Among other things, Butker said most women receiving degrees were probably more excited about getting married and having kids; argued some Catholic leaders were “pushing dangerous gender ideologies onto the youth of America;" referred to a “deadly sin sort of pride that has a month dedicated to it” in an oblique reference to Pride month; and took aim at President Joe Biden’s policies, including his condemnation of the Supreme Court’s reversal of the 1973 Roe v. Wade decision.
“We're not always going to agree,” Mahomes said, “and there are certain things he said that I don't necessarily agree with.”
Mahomes doesn't believe Butker's comments will be a problem in the locker room, though.
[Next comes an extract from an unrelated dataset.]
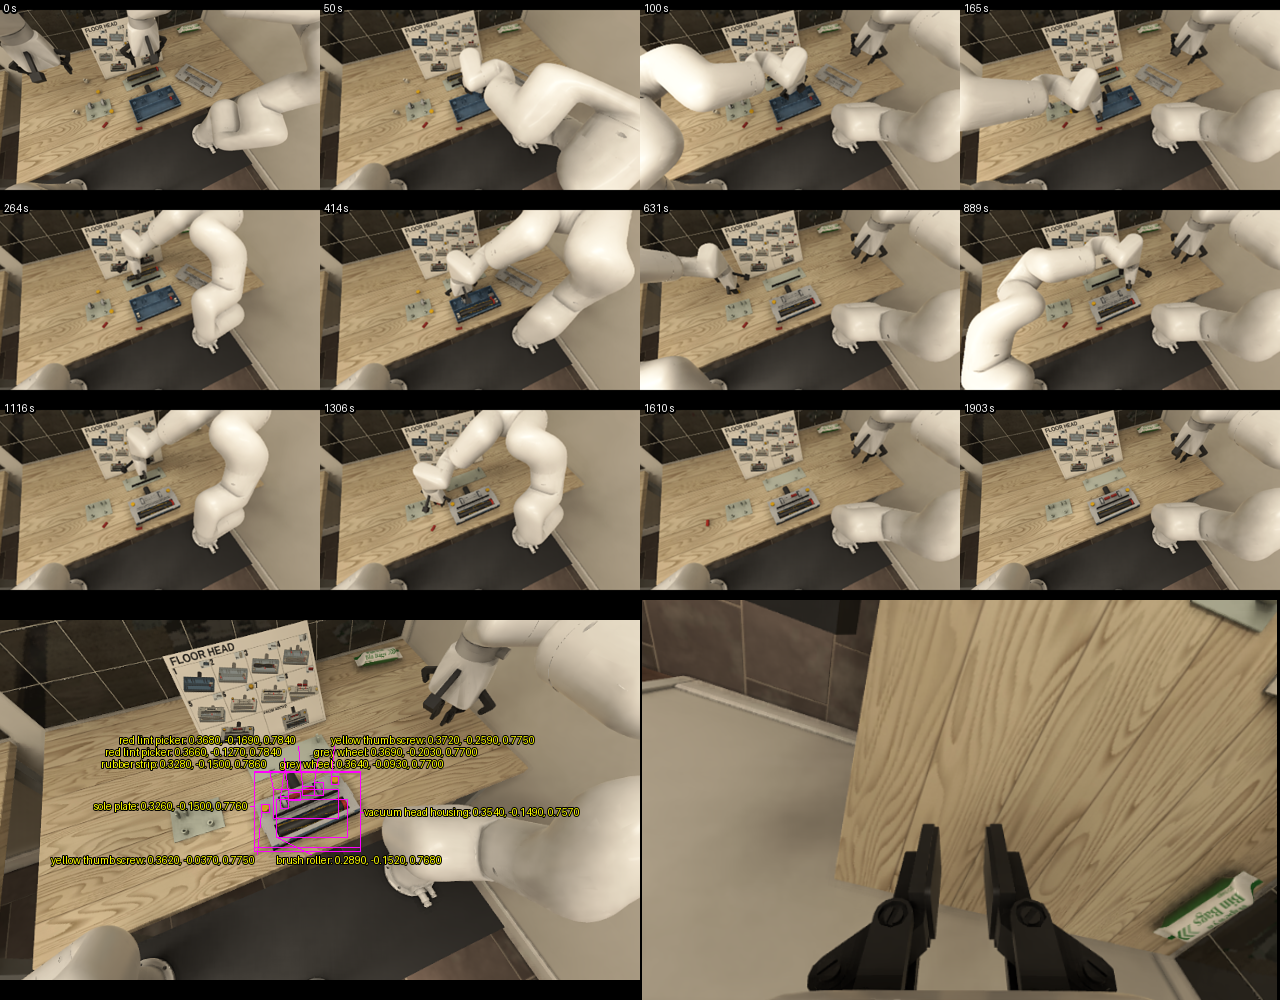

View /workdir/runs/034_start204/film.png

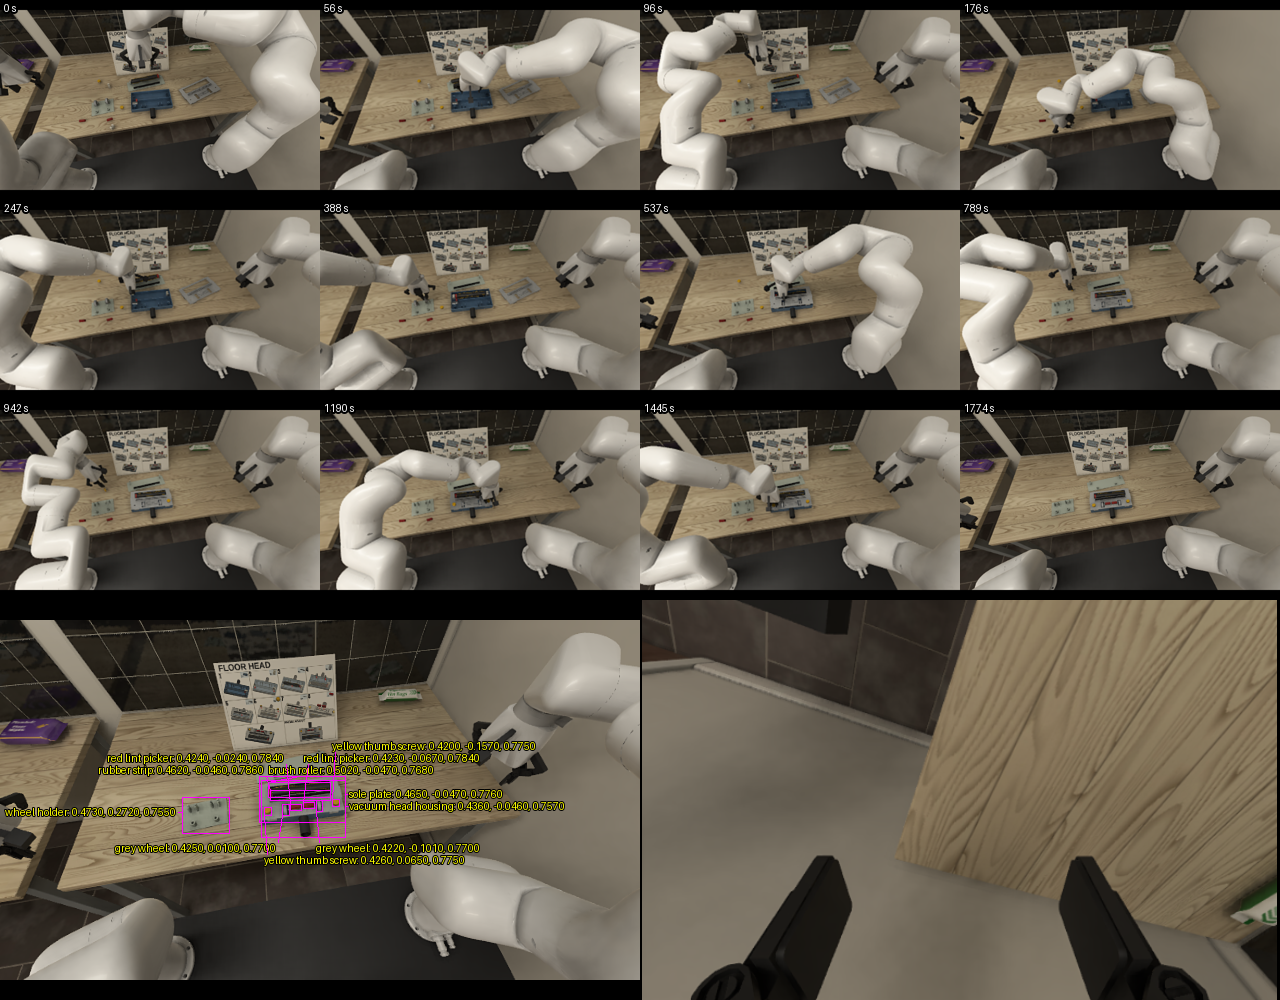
Nor does he think that Rice's legal trouble will cause any sort of rift as the Chiefs chase their third straight Super Bowl title and fourth in six years.
“When you get in the locker room, it's a safe space where everyone can be themselves,” Mahomes said. "It's always good to have people here — people in Kansas City, competing — and then being as smart as we can when we're not in the building.
“I think guys understand we need to step up as a team and an organization," Mahomes added, “but we need to go out there to prove it for other people to believe it as well.”
The Chiefs would certainly do well to bond quickly. The NFL has presented them with a brutal schedule.
Along with playing on every day of the week but Tuesday — including Christmas for the second year in a row — the Chiefs will be done with their bye after Week 6 and later have a stretch in which they play three games in an 11-day span.
“Our schedule has gotten crazier and crazier every single year. We know we're going to have a lot of primetime games. We've built up a lot of equity to be in those games," Mahomes said, before adding with a wry smile: "I know I'm going to try to be better on Christmas, because last Christmas was not great."